寅时三刻,天色未明,午门外已是一片绯红青绿。文武百官按品级肃立,在秋日清晨的寒风中,静待宫门开启。气氛却与往日不同,隐隐有暗流涌动。不少官员的目光,若有若无地飘向站在都察院队列前列的那个青色身影——陈恪。

自京海案后擢升佥都御史,又奉旨主持《新则》修订,陈恪已是朝堂上无人忽视的存在。支持者赞其锐意革新,反对者斥其标新立异,更多人则在观望。而今日,关于新制的第一次公开朝议,无疑是一场风向标。

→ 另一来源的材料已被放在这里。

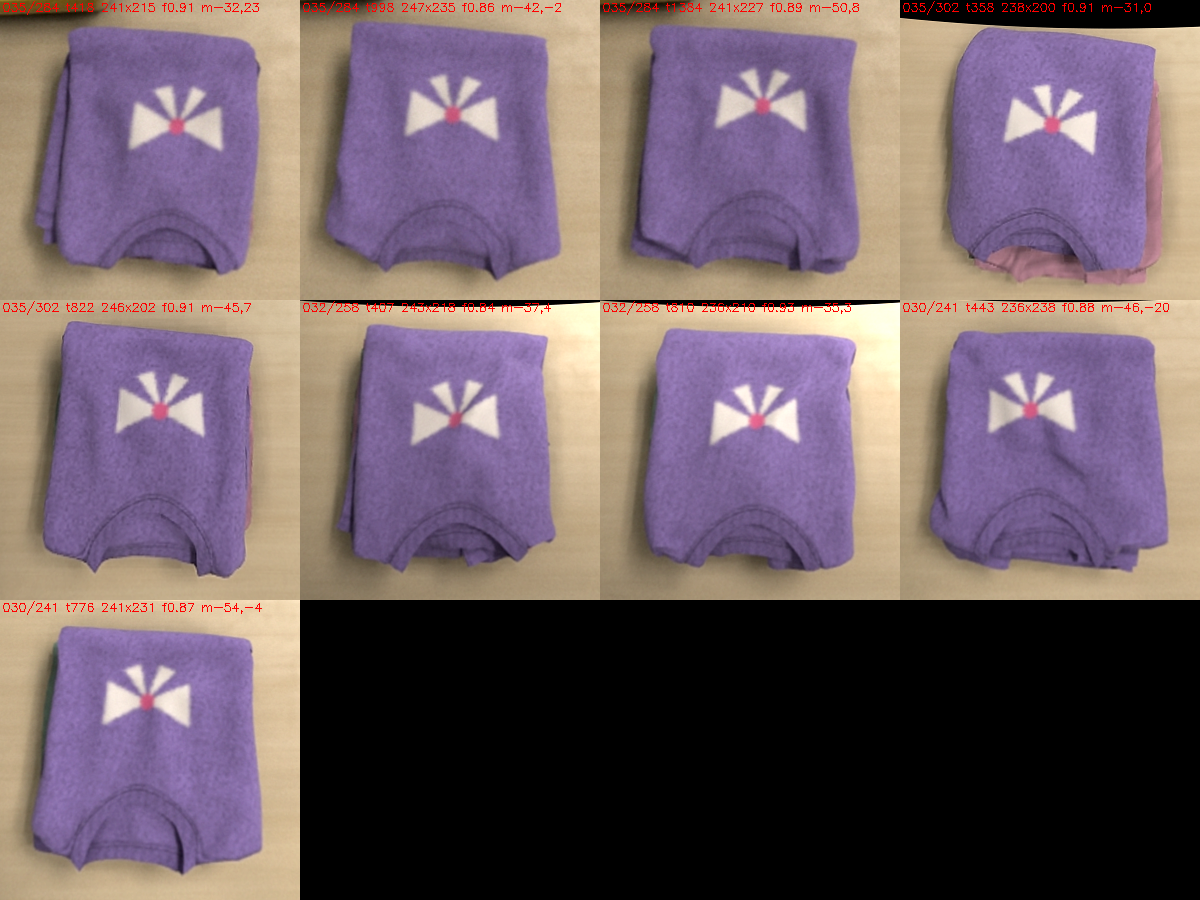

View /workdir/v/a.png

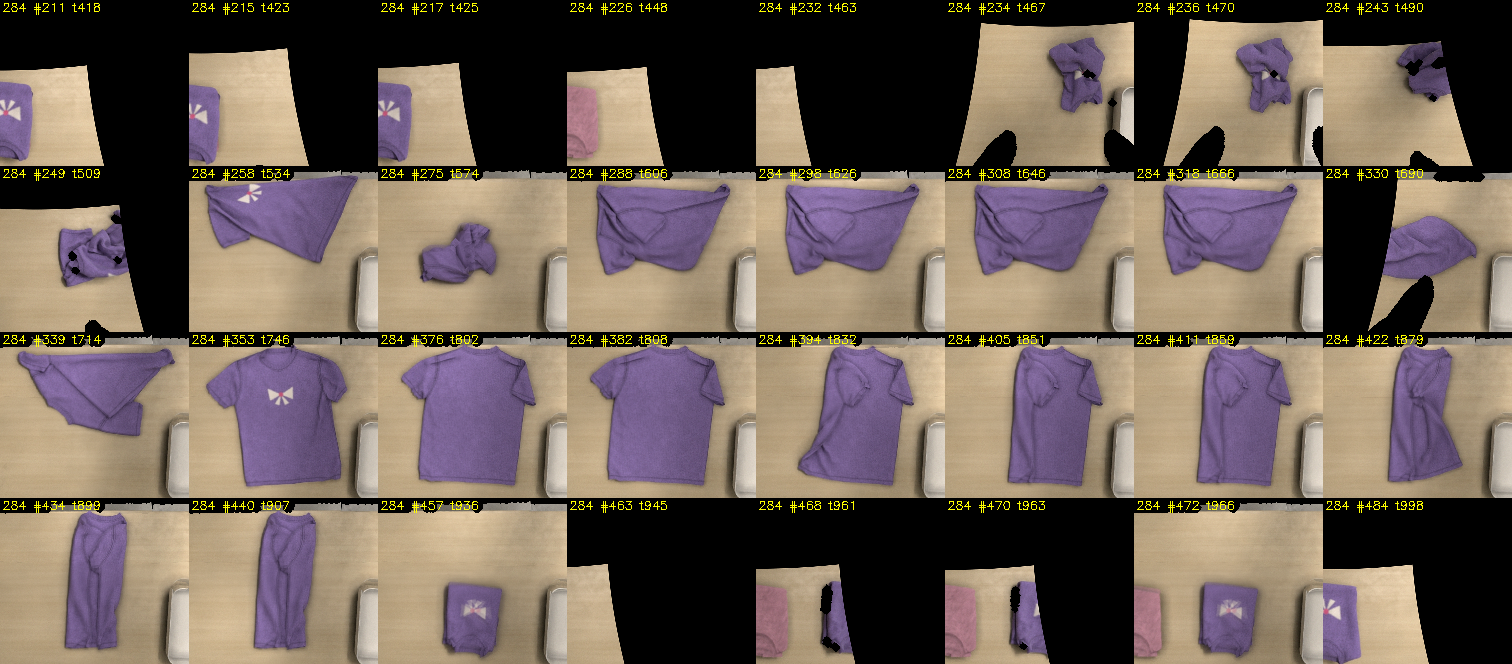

陈恪静静立着,闭目养神。袖中,是昨夜众人合力准备的各类文稿、数据、案例。怀中,还贴身藏着那封匿名警告信。苏十三凌晨时分曾短暂回报:京畿各处暂无异动,但有几个陌生面孔在天亮前于东城流民聚集的“窝棚区”附近出没,已被暗中盯梢。

“咚——咚——咚——”

景阳钟响,沉浑悠长。宫门缓缓洞开。

“百官入朝——”

唱喏声中,文武两班鱼贯而入,过金水桥,经奉天门,入皇极殿(注:依明制)。大殿内,鎏金蟠龙柱高耸,御座高踞丹陛之上。景隆帝头戴翼善冠,身着十二章衮服,端坐御榻,面色平静,目光深不可测。

山呼万岁,礼仪如常。但许多敏锐的官员已察觉,今日陛下的目光,在陈恪身上停留的时间略长了一瞬。

通政司奏报常规政务后,殿头官高唱:“有本早奏,无事退朝——”

短暂的寂静。

“臣,有本奏!”一个苍老而洪亮的声音响起。众人看去,正是都察院左都御史李璟。这位老臣素以稳重着称,今日却率先出列。

“讲。”景隆帝道。

“陛下命陈恪陈大人主持修订《大夏官吏考核与监察新则》,已有月余。臣闻修订馆内所议条款,如‘财产申报’‘异地交流’等,实属亘古未有之苛察,朝野议论汹汹。”李璟手持笏板,声音沉稳却带着压力,“臣忝为都察院之长,掌风宪,不得不言。敢问陈大人,制定如此细致入微、几近窥探隐私、搅动官场安宁之新规,其理论依据何在?莫非欲使我朝百官,皆成锱铢必较、畏首畏尾之刀笔胥吏,而失士大夫修身齐家治国平天下之气节乎?此非‘以吏为师’而何?臣恐此风一开,人心惶惶,吏治未清,而士林风骨先堕矣!”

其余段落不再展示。